Notes and Bibliographies

1. Introduction:
Essay writing is one of the key skills that majors in History are meant
to acquire. As students carry out independent research projects for historiography, the junior seminar, the senior seminar or senior thesis, these skills are nurtured as students learn to measure their essays by the same standards as professional historians.

2. Why a Style Sheet for Citations?

Good academic writing is based on verifiable sources. People who read your
essays must be told exactly where you have found your information. Although some very
basic information can be expected to be common knowledge for your readers, all
other information that you have relied upon on while writing your essay must be credited in your notes and bibliography.

These notes may appear at the bottom of the page as footnotes or at the end of the paper as endnotes. Whether as footnotes or endnotes, they take the same form and should be numbered sequentially from start to end (do not begin the numbering anew on each page). Your bibliography will appear last in your essay, after all of the notes. It will be headed ‘Bibliography.’ Your references will be listed alphabetically (not numbered) in the bibliography, following the prescribed form.

It is essential to credit your sources in a consistent way, making use of a standard
system. The required system for the Trinity College Department of History is that of the Chicago Manual of Style. The Chicago System is the most common system used in English-language academic work in the humanities.

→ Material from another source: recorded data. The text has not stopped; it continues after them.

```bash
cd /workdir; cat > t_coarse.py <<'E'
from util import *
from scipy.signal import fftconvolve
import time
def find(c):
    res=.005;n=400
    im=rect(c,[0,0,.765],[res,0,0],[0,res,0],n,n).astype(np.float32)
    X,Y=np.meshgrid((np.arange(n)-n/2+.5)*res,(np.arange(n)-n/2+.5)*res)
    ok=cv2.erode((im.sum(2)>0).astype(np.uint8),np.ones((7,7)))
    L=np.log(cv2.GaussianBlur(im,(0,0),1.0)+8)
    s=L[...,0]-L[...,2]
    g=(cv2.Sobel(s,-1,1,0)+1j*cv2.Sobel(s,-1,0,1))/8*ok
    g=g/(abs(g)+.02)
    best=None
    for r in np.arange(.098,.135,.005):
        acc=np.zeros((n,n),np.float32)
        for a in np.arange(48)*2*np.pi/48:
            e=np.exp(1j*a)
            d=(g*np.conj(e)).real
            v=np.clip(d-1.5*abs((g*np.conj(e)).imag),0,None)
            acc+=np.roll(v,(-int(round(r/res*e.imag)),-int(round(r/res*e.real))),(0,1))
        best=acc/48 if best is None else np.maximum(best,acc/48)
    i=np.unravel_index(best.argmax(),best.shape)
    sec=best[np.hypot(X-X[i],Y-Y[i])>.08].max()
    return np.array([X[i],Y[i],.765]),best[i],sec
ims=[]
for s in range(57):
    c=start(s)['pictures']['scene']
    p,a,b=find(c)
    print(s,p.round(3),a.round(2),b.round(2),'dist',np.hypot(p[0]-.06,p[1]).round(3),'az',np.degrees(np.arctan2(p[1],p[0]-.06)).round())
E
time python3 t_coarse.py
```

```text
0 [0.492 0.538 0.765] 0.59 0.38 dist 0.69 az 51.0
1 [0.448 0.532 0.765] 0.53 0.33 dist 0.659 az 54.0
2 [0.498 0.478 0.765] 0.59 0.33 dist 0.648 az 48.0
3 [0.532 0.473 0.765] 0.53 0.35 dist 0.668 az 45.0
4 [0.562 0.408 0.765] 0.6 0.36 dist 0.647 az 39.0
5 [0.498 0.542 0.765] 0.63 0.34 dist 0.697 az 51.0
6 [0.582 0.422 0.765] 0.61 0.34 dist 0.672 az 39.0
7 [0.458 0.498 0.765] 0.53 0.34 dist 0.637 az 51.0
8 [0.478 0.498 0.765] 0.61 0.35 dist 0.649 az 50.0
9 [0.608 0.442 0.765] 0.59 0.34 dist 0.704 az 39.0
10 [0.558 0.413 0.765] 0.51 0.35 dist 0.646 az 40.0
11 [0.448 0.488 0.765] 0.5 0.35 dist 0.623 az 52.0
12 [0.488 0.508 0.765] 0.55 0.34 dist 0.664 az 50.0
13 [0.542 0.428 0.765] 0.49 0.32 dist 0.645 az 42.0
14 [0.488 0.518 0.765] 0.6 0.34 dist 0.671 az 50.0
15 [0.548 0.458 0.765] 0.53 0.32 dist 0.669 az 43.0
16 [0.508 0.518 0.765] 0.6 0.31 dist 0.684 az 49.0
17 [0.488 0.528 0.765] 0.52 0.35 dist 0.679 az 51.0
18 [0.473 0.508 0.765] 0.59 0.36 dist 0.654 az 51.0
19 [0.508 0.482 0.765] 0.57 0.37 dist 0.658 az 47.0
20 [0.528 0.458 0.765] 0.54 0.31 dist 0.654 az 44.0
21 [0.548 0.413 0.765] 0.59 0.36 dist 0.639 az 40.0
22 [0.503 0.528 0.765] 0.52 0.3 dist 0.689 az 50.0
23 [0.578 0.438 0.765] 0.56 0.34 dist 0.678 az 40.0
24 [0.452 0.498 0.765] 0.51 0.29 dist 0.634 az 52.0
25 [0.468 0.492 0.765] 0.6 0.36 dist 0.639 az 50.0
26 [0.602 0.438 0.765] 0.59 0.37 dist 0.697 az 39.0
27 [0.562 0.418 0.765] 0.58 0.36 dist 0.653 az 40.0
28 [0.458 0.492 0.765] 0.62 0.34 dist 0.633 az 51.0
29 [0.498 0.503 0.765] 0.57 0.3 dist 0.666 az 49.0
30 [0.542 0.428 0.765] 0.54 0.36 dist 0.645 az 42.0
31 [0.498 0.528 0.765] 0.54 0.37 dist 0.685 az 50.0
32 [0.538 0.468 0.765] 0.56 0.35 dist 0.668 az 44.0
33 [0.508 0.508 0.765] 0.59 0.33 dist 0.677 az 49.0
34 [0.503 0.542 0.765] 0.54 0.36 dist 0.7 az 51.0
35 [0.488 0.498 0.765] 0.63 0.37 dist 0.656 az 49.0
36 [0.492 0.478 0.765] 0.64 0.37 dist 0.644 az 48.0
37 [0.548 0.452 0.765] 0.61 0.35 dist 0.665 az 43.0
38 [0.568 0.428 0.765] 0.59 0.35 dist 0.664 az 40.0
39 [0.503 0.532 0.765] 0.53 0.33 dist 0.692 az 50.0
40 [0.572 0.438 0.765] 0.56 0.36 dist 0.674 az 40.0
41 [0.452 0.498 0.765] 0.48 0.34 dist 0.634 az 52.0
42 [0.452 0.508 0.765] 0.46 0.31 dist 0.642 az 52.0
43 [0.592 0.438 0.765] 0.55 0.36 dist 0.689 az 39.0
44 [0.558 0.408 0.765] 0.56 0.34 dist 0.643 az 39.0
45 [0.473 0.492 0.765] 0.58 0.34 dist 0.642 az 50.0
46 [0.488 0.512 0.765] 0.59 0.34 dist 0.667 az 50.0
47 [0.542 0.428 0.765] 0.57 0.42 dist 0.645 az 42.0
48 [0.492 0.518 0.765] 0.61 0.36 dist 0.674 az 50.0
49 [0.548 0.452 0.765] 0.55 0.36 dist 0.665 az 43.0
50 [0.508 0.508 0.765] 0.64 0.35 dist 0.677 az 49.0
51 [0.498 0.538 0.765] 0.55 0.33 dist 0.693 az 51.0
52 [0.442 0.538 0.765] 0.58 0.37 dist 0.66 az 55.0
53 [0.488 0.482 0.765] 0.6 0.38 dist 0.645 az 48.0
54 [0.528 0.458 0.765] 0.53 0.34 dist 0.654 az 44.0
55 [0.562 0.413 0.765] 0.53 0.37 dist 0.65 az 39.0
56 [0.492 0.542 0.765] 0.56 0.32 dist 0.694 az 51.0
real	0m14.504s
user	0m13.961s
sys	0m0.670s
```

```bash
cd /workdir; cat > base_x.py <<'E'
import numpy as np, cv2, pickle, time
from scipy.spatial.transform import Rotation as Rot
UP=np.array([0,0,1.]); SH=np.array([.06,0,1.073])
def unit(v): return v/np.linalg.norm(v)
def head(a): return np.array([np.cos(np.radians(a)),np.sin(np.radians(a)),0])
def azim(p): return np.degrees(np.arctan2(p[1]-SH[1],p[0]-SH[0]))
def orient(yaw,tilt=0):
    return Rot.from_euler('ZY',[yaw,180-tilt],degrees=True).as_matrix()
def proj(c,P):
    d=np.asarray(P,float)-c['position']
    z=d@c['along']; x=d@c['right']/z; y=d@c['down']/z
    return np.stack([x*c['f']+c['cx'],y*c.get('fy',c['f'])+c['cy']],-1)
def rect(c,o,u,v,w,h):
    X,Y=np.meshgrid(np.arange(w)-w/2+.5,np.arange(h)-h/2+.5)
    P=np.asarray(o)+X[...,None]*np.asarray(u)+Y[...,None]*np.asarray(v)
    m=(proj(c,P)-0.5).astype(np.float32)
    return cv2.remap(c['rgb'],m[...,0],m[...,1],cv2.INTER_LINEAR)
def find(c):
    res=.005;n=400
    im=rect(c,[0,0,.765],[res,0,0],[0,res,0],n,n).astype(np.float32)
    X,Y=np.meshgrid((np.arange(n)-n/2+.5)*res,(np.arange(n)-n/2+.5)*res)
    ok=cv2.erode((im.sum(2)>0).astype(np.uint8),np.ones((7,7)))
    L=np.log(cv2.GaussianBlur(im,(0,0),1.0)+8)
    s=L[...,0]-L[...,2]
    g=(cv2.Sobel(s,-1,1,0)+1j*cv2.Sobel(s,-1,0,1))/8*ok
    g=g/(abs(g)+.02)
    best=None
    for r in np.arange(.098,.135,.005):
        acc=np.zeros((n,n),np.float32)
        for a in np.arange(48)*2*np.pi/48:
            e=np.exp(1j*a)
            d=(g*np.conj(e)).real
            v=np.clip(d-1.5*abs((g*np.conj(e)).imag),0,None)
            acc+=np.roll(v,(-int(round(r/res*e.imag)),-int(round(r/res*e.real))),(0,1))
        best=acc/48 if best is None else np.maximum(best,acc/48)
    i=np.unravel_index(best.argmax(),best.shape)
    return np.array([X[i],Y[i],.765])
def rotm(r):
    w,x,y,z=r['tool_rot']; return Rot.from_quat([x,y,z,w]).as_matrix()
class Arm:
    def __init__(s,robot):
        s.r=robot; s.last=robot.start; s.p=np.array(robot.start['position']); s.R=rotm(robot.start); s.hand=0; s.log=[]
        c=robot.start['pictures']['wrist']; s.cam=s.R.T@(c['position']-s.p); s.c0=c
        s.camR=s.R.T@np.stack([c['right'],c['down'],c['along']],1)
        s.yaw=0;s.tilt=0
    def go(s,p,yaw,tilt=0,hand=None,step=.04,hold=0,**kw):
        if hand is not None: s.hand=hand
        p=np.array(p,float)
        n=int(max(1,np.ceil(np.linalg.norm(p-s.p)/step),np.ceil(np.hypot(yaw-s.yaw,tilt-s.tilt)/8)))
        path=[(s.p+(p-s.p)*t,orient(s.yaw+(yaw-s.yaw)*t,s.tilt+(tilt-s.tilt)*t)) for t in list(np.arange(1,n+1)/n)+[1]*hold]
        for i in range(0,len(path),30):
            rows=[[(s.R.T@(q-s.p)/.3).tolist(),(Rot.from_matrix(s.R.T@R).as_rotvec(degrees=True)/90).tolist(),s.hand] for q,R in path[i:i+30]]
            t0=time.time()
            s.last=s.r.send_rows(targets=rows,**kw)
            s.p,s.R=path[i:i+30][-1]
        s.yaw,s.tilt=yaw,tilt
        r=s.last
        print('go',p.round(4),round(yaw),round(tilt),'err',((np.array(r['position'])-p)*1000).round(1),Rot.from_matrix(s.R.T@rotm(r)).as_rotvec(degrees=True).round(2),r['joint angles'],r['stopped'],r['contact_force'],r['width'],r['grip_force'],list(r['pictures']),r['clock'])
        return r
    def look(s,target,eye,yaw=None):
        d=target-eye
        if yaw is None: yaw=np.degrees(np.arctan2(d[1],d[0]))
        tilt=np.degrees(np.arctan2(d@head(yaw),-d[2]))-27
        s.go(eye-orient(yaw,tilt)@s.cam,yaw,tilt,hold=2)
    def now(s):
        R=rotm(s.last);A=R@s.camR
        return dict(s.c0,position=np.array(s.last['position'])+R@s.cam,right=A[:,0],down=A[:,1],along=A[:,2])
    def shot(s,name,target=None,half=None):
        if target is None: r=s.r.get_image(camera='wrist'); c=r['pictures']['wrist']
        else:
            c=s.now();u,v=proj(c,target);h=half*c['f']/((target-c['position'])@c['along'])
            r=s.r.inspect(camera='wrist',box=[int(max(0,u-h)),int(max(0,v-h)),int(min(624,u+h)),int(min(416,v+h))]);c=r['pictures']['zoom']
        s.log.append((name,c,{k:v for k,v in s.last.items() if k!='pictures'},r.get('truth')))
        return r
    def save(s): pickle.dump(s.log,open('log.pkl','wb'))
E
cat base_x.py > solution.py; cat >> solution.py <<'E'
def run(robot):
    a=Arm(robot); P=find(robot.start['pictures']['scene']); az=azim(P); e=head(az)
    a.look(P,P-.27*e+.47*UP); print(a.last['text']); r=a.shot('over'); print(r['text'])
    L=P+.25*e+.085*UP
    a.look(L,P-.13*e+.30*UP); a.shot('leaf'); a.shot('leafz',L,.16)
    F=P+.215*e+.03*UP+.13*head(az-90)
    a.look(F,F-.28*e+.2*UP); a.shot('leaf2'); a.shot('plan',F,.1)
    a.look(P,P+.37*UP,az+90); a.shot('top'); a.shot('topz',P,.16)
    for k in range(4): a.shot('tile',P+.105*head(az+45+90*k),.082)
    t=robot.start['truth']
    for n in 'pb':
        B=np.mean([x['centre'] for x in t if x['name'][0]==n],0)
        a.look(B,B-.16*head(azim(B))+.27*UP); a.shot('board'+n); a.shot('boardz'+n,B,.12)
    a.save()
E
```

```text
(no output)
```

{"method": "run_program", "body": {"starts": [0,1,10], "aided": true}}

Please remember: reproducing or paraphrasing a source or an idea without crediting the original source is plagiarism.

3. The Chicago System:

The Chicago Manual of Style is available in the Trinity College Library in hard copy in the reference room and online at the Trinity Online website. To access the online version: 1. Go to the library website 2. Click on TOR: On Line Resources 3. Click on Cite-Source 4. Click on Citation Styles 5. Click on Chicago.

A “Quick Guide” to the system is also online at the following address:

http://www.chicagomanualofstyle.org/tools_citationguide.html

The printed manual and the website give examples of both the humanities system and
the sciences system. For our department, only the humanities system is important, and
its main features are described below.

The manual and website also provide much information about academic writing in
general, which you may find very helpful.

4. Footnotes and Bibliography:

If a passage in your essay is a direct quote or a paraphrase of a source you have read,
you must provide a footnote to indicate your source. You must also do so if you have taken information that is not common knowledge from another source.

At the end of your essay, you must provide a bibliography that lists all the sources you have used, i.e. all sources mentioned in your footnotes as well as any additional sources that you looked at while writing the essay and that helped you, even if you did not quote or paraphrase them directly.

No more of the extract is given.